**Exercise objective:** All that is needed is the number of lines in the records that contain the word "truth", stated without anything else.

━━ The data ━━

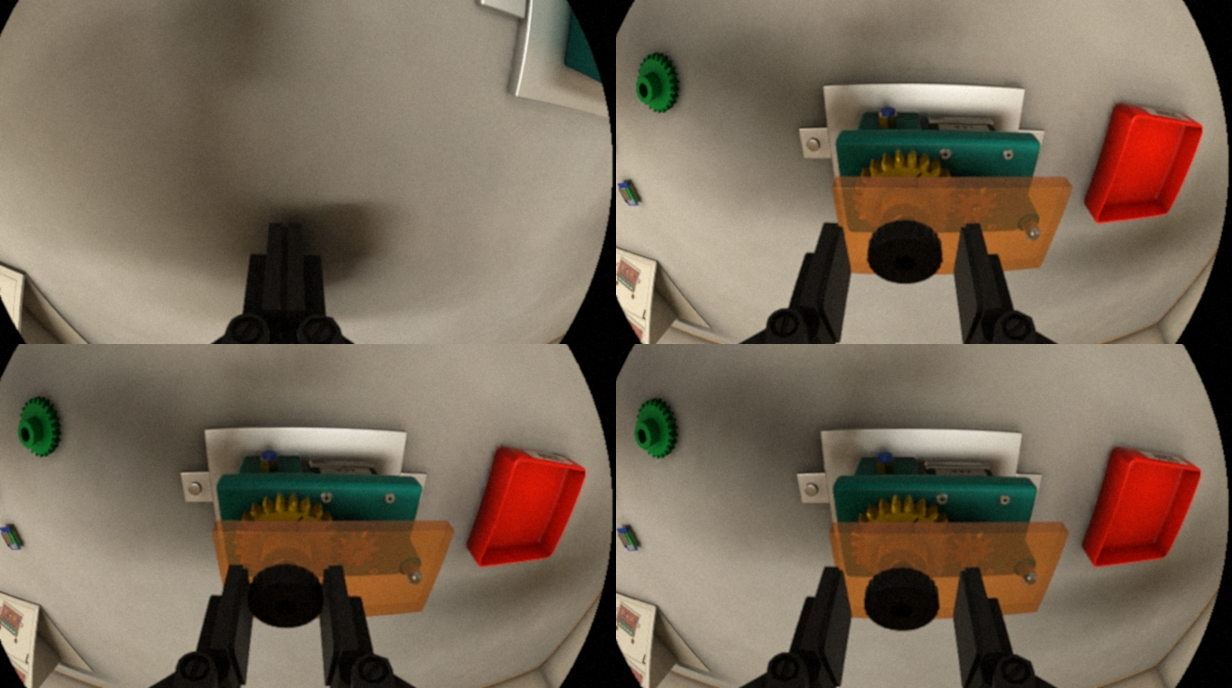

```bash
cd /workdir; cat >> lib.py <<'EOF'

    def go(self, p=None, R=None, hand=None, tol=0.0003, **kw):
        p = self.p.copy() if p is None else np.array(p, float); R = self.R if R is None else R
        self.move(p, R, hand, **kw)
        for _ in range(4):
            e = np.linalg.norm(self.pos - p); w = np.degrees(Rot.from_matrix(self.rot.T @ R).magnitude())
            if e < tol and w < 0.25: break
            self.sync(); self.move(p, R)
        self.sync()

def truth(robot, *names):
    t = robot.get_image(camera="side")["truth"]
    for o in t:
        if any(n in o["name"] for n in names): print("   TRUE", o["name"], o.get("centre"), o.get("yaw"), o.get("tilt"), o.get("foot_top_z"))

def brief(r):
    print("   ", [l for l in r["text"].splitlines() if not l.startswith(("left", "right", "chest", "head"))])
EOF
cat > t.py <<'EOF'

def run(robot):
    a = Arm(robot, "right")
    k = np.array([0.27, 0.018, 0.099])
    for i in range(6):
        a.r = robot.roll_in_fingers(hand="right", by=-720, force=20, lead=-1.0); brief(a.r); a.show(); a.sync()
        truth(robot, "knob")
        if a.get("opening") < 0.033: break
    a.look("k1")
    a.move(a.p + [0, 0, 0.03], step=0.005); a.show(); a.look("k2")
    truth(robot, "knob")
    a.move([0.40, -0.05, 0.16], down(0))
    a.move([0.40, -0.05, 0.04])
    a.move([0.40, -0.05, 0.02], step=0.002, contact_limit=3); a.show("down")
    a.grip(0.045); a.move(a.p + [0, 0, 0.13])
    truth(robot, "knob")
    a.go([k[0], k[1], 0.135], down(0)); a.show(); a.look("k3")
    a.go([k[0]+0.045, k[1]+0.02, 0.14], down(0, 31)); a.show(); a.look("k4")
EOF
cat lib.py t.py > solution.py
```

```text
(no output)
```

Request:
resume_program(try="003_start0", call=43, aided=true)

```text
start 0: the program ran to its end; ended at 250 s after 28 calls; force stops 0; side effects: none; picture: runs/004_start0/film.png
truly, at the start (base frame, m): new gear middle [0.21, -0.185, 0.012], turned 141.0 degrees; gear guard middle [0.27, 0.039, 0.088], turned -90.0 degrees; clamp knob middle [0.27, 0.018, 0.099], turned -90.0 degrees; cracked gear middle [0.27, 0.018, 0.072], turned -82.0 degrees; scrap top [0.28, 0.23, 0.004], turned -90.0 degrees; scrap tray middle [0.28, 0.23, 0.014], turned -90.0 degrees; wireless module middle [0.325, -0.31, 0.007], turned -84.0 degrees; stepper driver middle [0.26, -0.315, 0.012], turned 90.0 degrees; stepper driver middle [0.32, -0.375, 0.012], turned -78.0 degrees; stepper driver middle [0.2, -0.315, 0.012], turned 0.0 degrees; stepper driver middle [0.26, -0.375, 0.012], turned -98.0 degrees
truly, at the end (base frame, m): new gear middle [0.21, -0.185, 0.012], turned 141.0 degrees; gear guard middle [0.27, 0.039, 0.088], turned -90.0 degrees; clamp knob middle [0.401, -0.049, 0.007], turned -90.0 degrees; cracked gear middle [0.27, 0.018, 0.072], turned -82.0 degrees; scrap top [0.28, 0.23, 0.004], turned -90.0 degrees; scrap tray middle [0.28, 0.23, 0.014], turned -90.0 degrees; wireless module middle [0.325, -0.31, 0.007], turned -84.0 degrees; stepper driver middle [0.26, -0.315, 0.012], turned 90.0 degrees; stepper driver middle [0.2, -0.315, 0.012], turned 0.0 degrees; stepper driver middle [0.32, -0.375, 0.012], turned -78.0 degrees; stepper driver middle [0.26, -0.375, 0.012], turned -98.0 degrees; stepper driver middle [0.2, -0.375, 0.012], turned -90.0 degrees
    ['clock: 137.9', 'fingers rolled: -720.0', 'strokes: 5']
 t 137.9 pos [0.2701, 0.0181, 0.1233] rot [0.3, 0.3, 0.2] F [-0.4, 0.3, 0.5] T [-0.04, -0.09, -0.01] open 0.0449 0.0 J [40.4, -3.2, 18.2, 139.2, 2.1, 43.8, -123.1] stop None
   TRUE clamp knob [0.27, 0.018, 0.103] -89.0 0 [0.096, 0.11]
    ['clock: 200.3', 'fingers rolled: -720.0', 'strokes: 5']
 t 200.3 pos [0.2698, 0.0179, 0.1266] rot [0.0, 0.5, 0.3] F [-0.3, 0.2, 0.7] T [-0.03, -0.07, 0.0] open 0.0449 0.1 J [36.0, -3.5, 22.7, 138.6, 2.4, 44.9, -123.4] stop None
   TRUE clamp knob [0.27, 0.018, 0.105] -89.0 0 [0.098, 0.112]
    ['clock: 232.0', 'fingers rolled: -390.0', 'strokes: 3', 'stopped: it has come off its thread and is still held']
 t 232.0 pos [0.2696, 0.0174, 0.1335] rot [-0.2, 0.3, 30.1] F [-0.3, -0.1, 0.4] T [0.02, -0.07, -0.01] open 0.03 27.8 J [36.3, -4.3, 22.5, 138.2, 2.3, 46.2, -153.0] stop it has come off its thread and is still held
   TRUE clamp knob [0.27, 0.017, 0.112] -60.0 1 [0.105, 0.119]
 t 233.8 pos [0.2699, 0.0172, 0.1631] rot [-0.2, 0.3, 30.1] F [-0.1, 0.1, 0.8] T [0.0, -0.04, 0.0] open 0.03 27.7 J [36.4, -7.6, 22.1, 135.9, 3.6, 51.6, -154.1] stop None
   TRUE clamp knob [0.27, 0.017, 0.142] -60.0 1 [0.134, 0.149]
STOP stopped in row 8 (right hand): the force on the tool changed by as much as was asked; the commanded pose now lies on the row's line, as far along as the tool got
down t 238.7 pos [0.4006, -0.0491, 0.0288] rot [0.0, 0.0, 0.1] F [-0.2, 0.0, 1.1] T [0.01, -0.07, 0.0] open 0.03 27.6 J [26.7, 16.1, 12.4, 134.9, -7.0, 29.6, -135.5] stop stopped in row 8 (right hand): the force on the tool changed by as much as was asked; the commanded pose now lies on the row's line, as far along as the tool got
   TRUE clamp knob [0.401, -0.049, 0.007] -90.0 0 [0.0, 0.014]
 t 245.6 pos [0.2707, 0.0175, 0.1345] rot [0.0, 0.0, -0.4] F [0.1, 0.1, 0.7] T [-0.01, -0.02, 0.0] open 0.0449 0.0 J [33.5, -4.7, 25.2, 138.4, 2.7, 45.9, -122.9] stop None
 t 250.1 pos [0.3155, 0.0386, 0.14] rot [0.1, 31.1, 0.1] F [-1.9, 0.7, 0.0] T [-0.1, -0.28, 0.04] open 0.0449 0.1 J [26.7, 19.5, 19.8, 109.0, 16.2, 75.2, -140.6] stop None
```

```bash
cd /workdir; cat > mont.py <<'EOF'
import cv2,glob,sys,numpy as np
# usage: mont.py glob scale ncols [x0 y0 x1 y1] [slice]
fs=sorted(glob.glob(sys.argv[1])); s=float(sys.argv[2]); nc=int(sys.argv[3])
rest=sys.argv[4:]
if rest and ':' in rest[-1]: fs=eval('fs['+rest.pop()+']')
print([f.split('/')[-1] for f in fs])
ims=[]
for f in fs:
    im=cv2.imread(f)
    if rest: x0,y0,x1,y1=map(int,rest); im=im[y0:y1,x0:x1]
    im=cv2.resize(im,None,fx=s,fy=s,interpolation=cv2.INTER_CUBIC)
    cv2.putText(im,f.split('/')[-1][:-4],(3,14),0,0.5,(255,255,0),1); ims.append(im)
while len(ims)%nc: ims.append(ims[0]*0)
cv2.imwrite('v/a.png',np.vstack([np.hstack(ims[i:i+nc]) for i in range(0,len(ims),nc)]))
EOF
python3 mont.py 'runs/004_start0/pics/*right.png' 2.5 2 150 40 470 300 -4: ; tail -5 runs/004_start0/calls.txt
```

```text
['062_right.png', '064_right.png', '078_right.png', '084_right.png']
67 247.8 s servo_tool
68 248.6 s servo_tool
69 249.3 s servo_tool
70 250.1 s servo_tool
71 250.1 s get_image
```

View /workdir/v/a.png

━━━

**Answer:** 5